Building up Confidence to Stabilise Economy

1:07:06 PM | 12/17/2010

Two years after the global financial crisis started to wreck on the world economy in September 2008, Vietnam is striving to strengthen its position as one of best performing economies in Asia Pacific. With a GDP growth of 6.5 percent in the first nine months of 2010, Vietnam is likely to achieve a GDP growth of nearly 7 percent in the year, according to United Nations organisations in Vietnam at the Consultative Group Meeting for Vietnam in 2010 recently held in Hanoi.
 
Instable achievements
According to the United Nations Development Programme (UNDP), it is widely recognised that the quick response of the Vietnamese government at the first stage of the crisis played a very important role in preventing worst impacts of the crisis, contributing to maintaining growth and economic activities while ensuring employment and social harmony.
 
However, these achievements have to be exchanged with certain things. The fast economic growth in the past two years has partly resulted from the rapidly expansionary fiscal and credit policies, and this expansion now continues. In the 10 months of 2010, the credit growth reached 22.5 percent while the budget deficit remained at over 5 percent of GDP, higher than estimated. Several recent reports estimate Vietnam’s public debt equalled 56.7 percent of GDP, higher than the acceptable threshold of 50 percent. All these developments are contributing to a worsening macroeconomic prospect, dragged by persistent inflation, widening account deficit and shrinking foreign reserves, especially growing pressures of falling rate of exchange of Vietnamese dong against foreign currencies. This is gradually deteriorating trust of the public as well as international investors and global capital markets. It is noted that these events concur with the burst of the terrible scandal of State-owned Vinashin Group - the largest shipbuilder in Vietnam. This, once again, weaken the confidence in Vietnam’s macroeconomic prospects.
 
Focus on SOE reform and governance
At present, according to the UNDP, the Government should take into account macroeconomic context, and take resolute actions to ensure growth together with macroeconomic stability and social development as the Government has done in recently.
 
Many of measures needed to achieve long-term sustainable socioeconomic development require the upgrading and modernisation of existing economic management systems and structures to adapt to new economic contexts where Vietnam has become the middle income country. This has been long considered a priority by the Vietnamese Government and development partners, and there are now initiatives in such areas as macroeconomic management and coordination, science and technology, commercial policymaking capacity improvement.
 
Nonetheless, under current circumstances, two specially important fields are SOE reform and governance.

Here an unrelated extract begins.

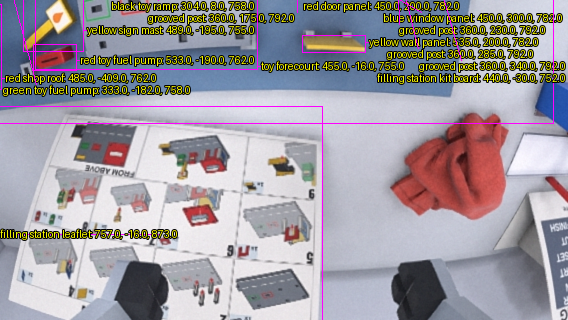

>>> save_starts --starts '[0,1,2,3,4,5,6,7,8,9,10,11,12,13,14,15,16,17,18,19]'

UNDP pointed out that the recent Vinashin case has exposed crucial weaknesses in SOE governance regime in Vietnam, where preferences and priorities are not always fully utilised to ensure effective business activities and strategies, and responsibilities as well as the decentralisation of responsibilities between the Government agencies and SOEs (State-owned enterprises) are unclear. This places an emphasis on professionalization requirements at SOEs in Vietnam. The Government has announced a series of measures to address specific problems with Vinashin Group. However, the Government should also take this opportunity to settle some popular systemic weaknesses in corporate governance in the entire SOE block in Vietnam.
 
Operating management measures to the sector with many SOEs can help improve SOE operating performance.
 
State-funded investment sector is also encountering many challenges. In the next decade, Vietnam will need to refurbish its infrastructure system in key areas like transport and energy to spur economic growth and enhance competitiveness on international arenas, improve the transportation of people and goods all over the country and abroad, ensure accommodations for rapidly growing urban population, and address challenges to climate change adaptation.
 
In particular, Vietnam needs to continue with determinations to invest in for-everyone education as the central factor of ensuring sustainable socioeconomic development. According to international experience, education investment is the most effective tool to prevent income inequality and ensure benefits for all people. Education has also been proven to be the best way to avoid double trap - rising inequality and low competitiveness - the middle income country often meets, by improving productivity of the economy and ensure good employment opportunities for everyone.
 
In addition, according to UNDP, Vietnam needs to more efforts in human resource management and pro-people public administration served by enthusiastic, capable and knowledgeable officials and civil servants.